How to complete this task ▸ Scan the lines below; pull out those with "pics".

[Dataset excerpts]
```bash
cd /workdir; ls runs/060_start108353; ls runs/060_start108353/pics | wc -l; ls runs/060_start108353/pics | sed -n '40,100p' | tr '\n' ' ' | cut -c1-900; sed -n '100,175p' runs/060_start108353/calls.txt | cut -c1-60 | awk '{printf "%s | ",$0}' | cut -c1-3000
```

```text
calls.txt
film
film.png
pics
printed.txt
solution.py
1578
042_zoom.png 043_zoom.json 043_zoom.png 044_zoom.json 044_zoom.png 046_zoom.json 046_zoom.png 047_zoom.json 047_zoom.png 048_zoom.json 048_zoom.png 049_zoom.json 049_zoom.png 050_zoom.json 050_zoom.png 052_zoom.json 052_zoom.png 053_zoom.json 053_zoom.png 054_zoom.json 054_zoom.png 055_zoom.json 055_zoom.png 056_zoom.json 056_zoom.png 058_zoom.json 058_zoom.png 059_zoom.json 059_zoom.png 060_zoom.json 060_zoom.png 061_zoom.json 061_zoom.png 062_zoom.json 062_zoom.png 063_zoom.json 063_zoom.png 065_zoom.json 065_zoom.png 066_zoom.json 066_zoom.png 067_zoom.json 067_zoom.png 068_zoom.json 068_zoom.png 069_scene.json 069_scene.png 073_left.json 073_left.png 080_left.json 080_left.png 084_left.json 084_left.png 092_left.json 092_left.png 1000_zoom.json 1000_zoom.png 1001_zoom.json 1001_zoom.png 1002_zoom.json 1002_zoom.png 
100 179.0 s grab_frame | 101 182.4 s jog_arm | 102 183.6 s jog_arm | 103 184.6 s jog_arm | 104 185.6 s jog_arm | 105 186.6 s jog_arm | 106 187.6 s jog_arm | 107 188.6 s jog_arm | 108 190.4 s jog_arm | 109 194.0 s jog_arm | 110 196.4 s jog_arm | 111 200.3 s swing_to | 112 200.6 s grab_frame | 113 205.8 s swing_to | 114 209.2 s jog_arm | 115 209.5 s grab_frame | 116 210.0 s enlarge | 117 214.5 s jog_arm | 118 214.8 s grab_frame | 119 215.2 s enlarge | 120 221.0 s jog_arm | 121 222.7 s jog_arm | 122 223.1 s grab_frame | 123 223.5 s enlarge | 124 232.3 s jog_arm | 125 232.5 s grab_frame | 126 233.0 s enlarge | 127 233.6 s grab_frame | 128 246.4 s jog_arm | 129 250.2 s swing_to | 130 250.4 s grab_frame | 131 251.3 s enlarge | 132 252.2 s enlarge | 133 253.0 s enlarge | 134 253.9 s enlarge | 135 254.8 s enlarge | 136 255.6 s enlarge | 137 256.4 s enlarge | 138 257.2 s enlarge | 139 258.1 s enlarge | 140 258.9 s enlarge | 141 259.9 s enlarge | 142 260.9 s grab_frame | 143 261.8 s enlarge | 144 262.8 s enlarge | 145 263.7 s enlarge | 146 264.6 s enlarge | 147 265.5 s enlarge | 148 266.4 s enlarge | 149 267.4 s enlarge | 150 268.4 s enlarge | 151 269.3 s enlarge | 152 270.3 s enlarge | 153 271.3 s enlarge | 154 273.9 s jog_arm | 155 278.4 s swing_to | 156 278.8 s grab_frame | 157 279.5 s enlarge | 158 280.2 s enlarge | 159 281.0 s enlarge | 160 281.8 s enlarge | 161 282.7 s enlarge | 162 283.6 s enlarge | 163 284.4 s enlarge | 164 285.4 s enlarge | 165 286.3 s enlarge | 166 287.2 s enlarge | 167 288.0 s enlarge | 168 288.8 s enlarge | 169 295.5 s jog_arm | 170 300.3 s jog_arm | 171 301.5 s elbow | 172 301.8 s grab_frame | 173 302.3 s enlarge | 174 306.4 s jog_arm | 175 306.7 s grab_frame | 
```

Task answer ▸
cd /workdir; ls runs/060_start108353; ls runs/060_start108353/pics | wc -l; ls runs/060_start108353/pics | sed -n '40,100p' | tr '\n' ' ' | cut -c1-900; sed -n '100,175p' runs/060_start108353/calls.txt | cut -c1-60 | awk '{printf "%s | ",$0}' | cut -c1-3000
pics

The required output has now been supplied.